El coche marchaba lentamente, siguiendo sus viejas huellas. La astronave ya no estaba en su lugar para orientarlo por su faro radial. Kamov decidió volver al sitio donde habían descendido. A la madrugada, con la luz del día, inspeccionaría el lugar del despegue para cerciorarse de las huellas dejadas por la máquina al decolar. Esa observación lo ayudaría a completar el mecanismo que quería sugerir en lugar de las ruedas, que le habían parecido de manejo incómodo. Este proyecto, ideado mucho tiempo atrás, no lo había anotado y ni siquiera lo había comunicado. Por lo tanto, había que apuntarlo en el papel para que su pensamiento no se perdiera con él. Dejaría el coche al lado mismo del obelisco erigido, de manera que la próxima expedición lo encontrara enseguida. En el coche encontrarían la carta de Kamov.

Seguramente, el segundo vuelo a Marte se efectuaría a los dos o tres años. En este clima seco, el coche no sería perjudicado y podría ser utilizado con solo cambiarle los acumuladores.

Kamov prendía el reflector muy de vez en cuando para orientarse. No quería utilizar la luz temiendo atraer a las fieras que rondaban por los alrededores. Era difícil ver las huellas a la luz de las estrellas y en caso de perderlas no podría encontrar el obelisco en esas llanuras arenosas. Iba lentamente porque no había motivo de apuro: faltaba mucho tiempo hasta el amanecer. La reserva de oxígeno era tan grande en el coche que Kamov estaba asegurado por lo menos para dos semanas. La energía de los acumuladores alcanzaría para unas cuarenta horas de movimiento seguido a máxima velocidad. Quizás podría encontrar alimentos en la astronave de Hapgood en el caso de poder dar con ella. De este modo podría vivir cerca de quince días, hasta que se acabara el oxígeno.
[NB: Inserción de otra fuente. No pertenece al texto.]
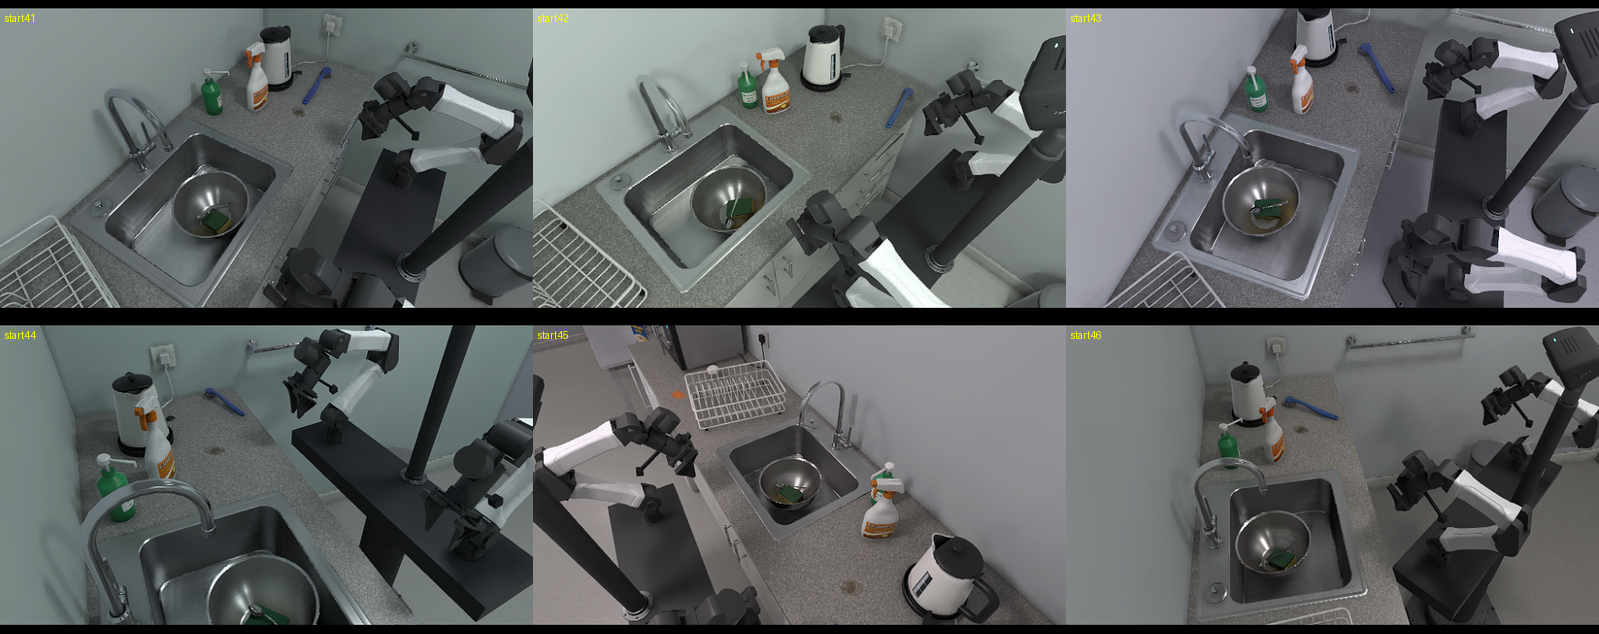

Ni se le ocurrió la idea de un suicidio, porque tal modo de terminar la vida le parecía el colmo de la pusilanimidad. En la nave norteamericana esperaba encontrar papel. Así tendría trabajo para todo el tiempo restante. Podía y debía dejar una herencia a sus sucesores, a los que continuarían su obra; les dejaría todos sus pensamientos, todos sus cálculos sobre los vuelos cósmicos que se había propuesto efectuar.

En la nave norteamericana también encontraría oxígeno. De quererlo, Kamov podría prolongar su vida más allá de los quince días, pero no quería ni pensar en ello y se daba cuenta de que era una intención subconsciente. Trataba de no analizar sus sentimientos recónditos. En su situación no se le podía pedir más.

Cualquier hombre que se encontrara en la Tierra en una situación análoga, podría abrigar la esperanza de que la casualidad le trajera la ayuda de otros hombres. Tendría que luchar por su vida hasta lo último, ya que sólo un cobarde pierde la esperanza. Pero Kamov no tenía absolutamente nada que esperar, nadie podía ayudarle. Estaba solo, en el enorme planeta.

A una distancia inimaginable estaba la Tierra; el cohete la alcanzaría dentro de un mes y medio. Suponiendo que saliera inmediatamente otra vez (lo que de por sí era imposible) volvería a Marte sólo a los cuatro meses. Ni con el oxígeno de Hapgood podría aguantar tanto tiempo. Y era absurdo suponer que pudiese aparecer otra ayuda.

Sopesaba metódicamente todas las variantes de salvación que pudieran presentarse, aunque estaba convencido de que ni siquiera teóricamente tenía posibilidad alguna…

¡El cohete norteamericano! A primera vista era el más fácil camino de salvación: instalarse allá y volar hacia la Tierra. Así pensaría cualquiera que no estuviera familiarizado con la técnica del manejo de naves cósmicas y que no supiera lo que era la astronáutica.